地球防衛司令部の壊滅から2週間が経過した頃、私たちは次の計画を実行に移していた。
日本への使者として来ているトラプトニアンのカリドゥスと瓢六が、北太平洋上に浮かぶ第三浮遊艦との交渉を重ねた結果、ついに我々の提案を受け入れるという合意に至った。
この成果を機に、浮遊艦の司令官は私たち交渉団を艦内に招待するという意向を示した。
表向き、この訪問の目的は「友好の証としての水の提供」を強調し和平の交渉をすることだ。しかし、実際には、私たちの胸の中にそれぞれ異なる思惑が渦巻いてる。
私が浮遊艦に乗る理由は二つあった。ひとつは、トラプトニアンの上層部が本当に交渉に応じ、水の提供を受け入れるつもりがあるのかを確認すること。もうひとつは、イモケンピをトラプトニアンの高官に憑依させるためだ。
イモケンピの能力は特殊だが、制約もある。憑依できるのは、私のように憑依されているものの手の届く範囲にいる者だけ――つまり、浮遊艦に同行し、トラプトニアンの中枢に直接彼を送り込む必要があった。それが、この訪問の裏に隠された真の目的だった。
「こんなにもうまくいくとはな。」
イモケンピが嘲笑を浮かべ、壁に寄りかかりながら口元を歪めた。
私は彼の態度に一瞬苛立ちながらも、冷静さを保って言い放った。
「この作戦が成功するかどうかは、イモケンピがどれだけ混乱を引き起こせるかにかかってるからね。」
イモケンピはどこか楽しんでいるようにも見える。
「任せておけ。混乱を操るのは、悪魔が最も得意とすることだ。」
彦作とレイナ・ヴァーゴ率いる部隊も、護衛と水の汲み上げ作業の監視を名目にこの訪問に加わる。不測の事態が起きた場合に迅速な対応をする意味合いも含んでいたが、実際の目的は、浮遊艦を攻略するための仕掛けを密かに設置することだった。
さらに、ドクター・マーカス・ヴォーンも「自然環境調査官」という名目で浮遊艦に同行する。彼の目的は表向き、環境保全の視点から水の提供がトラプトニアンに与える影響を調査することだったが、裏ではトラプトニアンの技術や意図を徹底的に分析することにあった。
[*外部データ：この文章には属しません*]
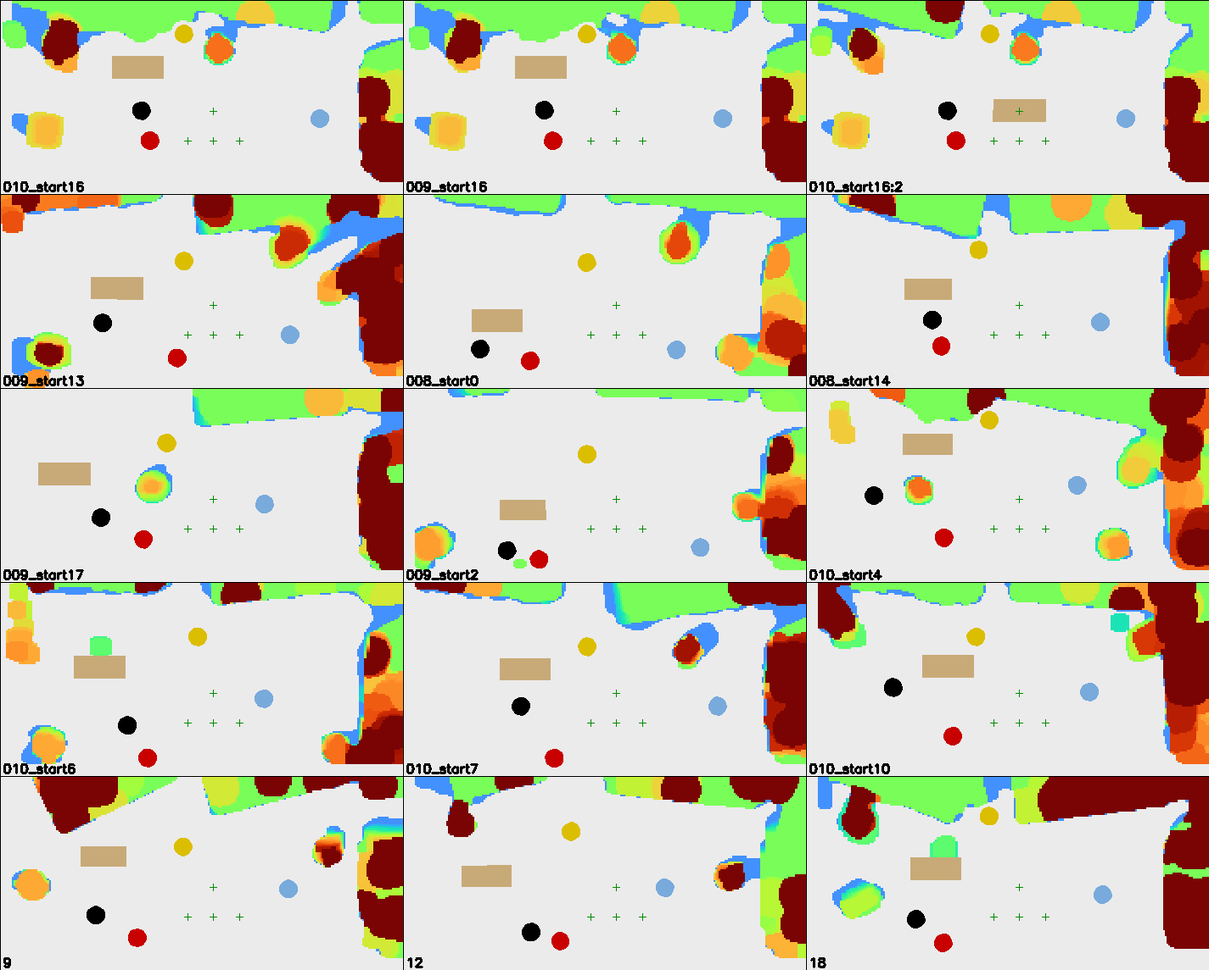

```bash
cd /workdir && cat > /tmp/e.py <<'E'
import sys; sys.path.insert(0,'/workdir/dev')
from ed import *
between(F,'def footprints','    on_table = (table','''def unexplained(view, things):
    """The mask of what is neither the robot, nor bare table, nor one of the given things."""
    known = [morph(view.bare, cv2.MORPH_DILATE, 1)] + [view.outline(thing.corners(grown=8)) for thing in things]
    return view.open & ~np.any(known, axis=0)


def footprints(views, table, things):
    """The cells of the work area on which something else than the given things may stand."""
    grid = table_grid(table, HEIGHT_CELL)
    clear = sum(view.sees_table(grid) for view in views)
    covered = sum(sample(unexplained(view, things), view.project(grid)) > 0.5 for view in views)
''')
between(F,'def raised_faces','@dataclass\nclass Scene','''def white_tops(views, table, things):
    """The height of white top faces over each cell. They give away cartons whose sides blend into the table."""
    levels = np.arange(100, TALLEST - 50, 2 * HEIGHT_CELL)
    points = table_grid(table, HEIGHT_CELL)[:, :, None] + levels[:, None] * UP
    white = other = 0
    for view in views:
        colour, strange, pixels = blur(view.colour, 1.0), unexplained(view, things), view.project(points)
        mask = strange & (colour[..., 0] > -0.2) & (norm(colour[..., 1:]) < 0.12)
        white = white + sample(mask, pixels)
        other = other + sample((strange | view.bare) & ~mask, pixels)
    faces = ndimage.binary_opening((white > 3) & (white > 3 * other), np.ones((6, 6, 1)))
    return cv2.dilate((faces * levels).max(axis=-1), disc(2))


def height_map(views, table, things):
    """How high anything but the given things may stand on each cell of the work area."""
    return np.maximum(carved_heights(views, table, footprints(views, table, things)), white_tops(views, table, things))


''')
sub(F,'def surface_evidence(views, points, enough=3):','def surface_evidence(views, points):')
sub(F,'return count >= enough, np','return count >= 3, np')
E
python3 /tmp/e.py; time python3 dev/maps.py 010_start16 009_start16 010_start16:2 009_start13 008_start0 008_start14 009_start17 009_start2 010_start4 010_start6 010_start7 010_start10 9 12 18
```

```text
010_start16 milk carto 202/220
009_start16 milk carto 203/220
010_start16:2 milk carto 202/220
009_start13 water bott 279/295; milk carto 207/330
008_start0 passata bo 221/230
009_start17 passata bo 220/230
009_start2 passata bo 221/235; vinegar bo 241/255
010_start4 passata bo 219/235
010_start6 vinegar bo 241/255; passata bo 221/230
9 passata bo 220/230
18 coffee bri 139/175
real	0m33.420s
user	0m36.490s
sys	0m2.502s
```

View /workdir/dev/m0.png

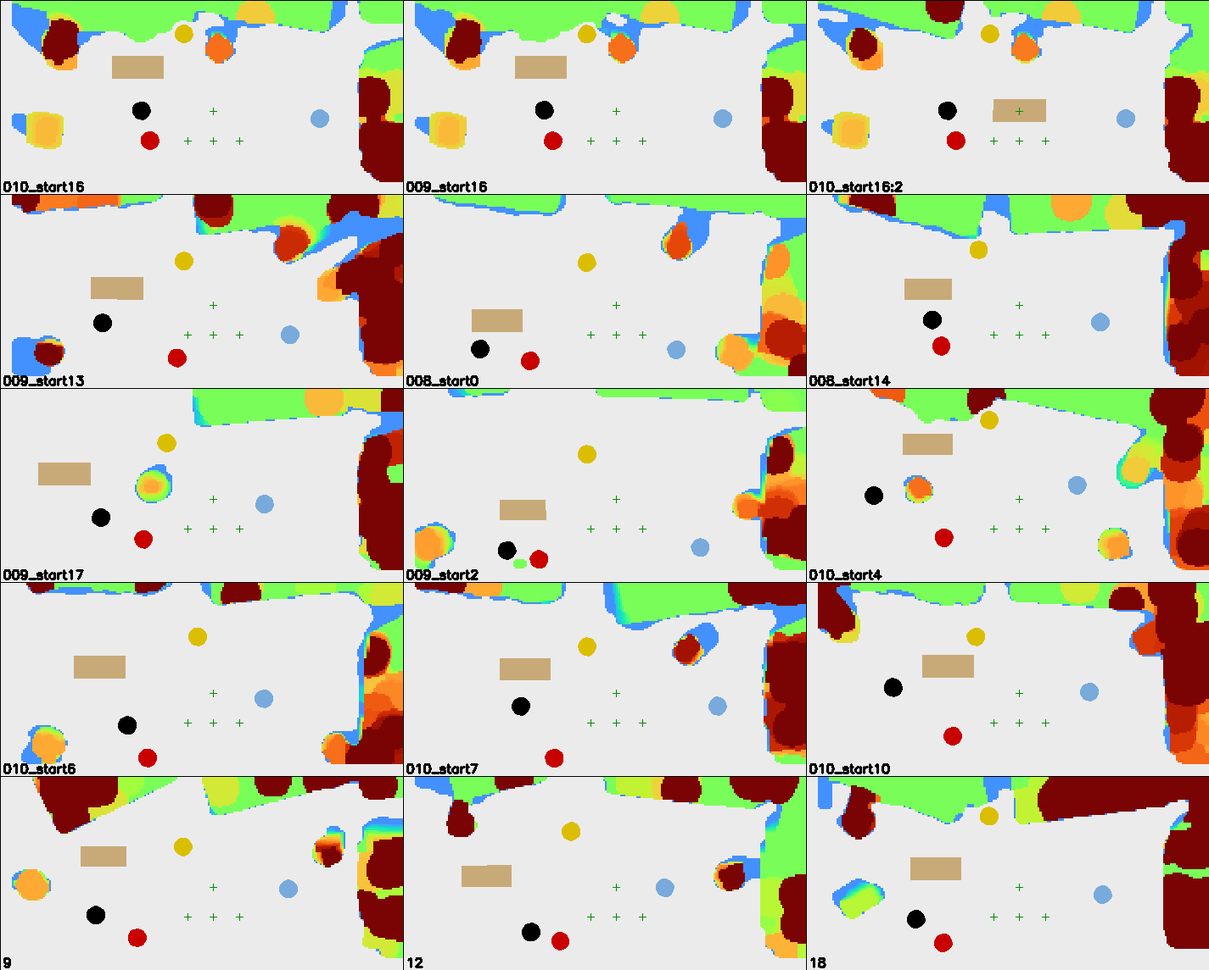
これらの人選もまた、すべて瓢六とカリドゥスが周到に計画し、仕組んだものだった。その中には、日本統合防衛司令部の司令官・真田与作とその側近2名が含まれている。副司令官の三河梅子、そして補佐官の近江庄助。この人選には明確な意図が隠されていた。
この地を和平の中心とするためには、表立った組織とその代表としての彼らの存在が不可欠だった。彼らの肩書と権威は、和平の正当性を裏付ける象徴であり、同時にトラプトニアン側に対しても信頼を示す鍵となる。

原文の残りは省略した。